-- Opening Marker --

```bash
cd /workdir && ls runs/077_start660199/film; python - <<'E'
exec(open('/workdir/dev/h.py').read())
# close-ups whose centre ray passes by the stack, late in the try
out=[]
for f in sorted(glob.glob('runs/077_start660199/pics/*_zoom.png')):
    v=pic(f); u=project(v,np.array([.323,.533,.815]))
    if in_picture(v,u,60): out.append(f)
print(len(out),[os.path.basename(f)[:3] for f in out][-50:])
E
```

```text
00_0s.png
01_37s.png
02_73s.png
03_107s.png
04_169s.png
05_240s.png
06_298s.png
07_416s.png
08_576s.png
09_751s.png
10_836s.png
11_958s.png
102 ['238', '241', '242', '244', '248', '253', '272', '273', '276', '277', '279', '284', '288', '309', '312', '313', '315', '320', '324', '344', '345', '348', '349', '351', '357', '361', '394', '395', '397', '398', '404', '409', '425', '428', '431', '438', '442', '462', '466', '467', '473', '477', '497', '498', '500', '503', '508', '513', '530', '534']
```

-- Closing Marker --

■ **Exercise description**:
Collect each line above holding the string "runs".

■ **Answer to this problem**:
cd /workdir && ls runs/077_start660199/film; python - <<'E'
for f in sorted(glob.glob('runs/077_start660199/pics/*_zoom.png')):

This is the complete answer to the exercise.